Der Handel wird künftig komplett „rebooted“. Im Rahmen der „New Retaility“ besetzen die Händler immer mehr Touchpoints mit den Kunden und schaffen neue Kanäle der Kundenansprache – so wie etwa die Verbundgruppe Electronic Partner, die mit Plusanschluss.de einen Service geschaffen hat, über den die Kunden direkt die Installation von Haushaltsgeräten in Auftrag geben können. Natürlich herrscht „Omni-Channeling“ – On- und Offline-Welt sind keine Gegensätze mehr, sondern werden zunehmend verknüpft. Trendprognose für die stationären Geschäfte: „Während 1A-Lagen tendenziell für Flagship-Stores reserviert bleiben, werden verkehrsgünstig gelegene Filialen in Stadtteil- und 1B-Lagen in Zukunft starker als Fulfillment-Center für Cross-Channel-Aktivitäten aufgestellt.“

Der E-Commerce kann unter anderem mit „Curated Shopping 3.0“ punkten. Die möglichst einfühlsame Stilberatung lenkt den Kaufprozess. Das machen Läden wie Modomoto, 8select.de, Outfittery nach dem Vorbild des US-Händlers Trunk Club vor. Die Studie verweist auch auf den US-Herrenausstatter Bonobos, der fünf stationäre „Guide-Shops“ eröffnet hat. Hier können sich Kunden von engagierten Mitarbeitern persönlich beraten lassen. Ein freier Termin mit 45 Minuten wird über die Website gebucht.
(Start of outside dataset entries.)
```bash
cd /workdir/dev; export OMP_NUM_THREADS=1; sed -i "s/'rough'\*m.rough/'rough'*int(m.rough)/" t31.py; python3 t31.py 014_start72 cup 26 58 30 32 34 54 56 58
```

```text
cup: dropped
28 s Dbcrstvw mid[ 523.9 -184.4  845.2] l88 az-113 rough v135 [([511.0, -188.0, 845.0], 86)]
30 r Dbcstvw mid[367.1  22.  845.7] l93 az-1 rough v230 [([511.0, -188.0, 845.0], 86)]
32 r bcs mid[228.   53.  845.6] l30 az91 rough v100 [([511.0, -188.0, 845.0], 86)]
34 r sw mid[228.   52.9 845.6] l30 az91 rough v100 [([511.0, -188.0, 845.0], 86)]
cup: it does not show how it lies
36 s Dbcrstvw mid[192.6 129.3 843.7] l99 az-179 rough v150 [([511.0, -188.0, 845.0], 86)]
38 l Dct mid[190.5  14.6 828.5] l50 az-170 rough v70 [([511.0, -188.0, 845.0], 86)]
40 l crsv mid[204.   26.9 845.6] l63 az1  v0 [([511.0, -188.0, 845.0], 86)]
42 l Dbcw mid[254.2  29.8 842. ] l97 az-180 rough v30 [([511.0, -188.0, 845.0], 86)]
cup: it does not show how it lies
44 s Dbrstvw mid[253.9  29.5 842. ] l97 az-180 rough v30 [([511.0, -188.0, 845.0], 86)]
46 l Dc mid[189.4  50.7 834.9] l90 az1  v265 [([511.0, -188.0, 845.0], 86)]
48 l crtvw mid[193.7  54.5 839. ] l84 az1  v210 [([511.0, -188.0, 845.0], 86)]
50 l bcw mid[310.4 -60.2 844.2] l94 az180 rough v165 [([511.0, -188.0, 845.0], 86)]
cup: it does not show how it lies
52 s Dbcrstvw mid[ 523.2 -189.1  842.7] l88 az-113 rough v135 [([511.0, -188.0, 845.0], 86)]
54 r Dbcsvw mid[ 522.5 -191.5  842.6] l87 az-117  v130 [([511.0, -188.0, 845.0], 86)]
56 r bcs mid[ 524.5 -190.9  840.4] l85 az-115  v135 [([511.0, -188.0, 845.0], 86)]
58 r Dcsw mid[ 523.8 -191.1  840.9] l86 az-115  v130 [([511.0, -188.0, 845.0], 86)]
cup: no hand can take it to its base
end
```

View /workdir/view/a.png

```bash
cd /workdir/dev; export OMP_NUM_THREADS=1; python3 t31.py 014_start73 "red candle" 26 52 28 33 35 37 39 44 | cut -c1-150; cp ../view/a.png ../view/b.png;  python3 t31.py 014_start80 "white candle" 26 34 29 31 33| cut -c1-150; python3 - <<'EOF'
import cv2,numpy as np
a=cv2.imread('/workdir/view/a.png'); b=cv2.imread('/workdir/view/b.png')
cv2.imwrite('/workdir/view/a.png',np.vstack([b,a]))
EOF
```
Neun von zehn Kunden, die zu einer Shop-Verabredung kommen, kaufen tatsächlich Ware ein.

Sogar beim Autokauf kann schon kuratiert werden: Über die Seite Check my Car kann man sich beim Gebrauchtwagenkauf beraten lassen. Am Telefon kostet das 29 Euro, wenn der Berater mit zum Gebrauchtwagenhändler kommt 99 Euro.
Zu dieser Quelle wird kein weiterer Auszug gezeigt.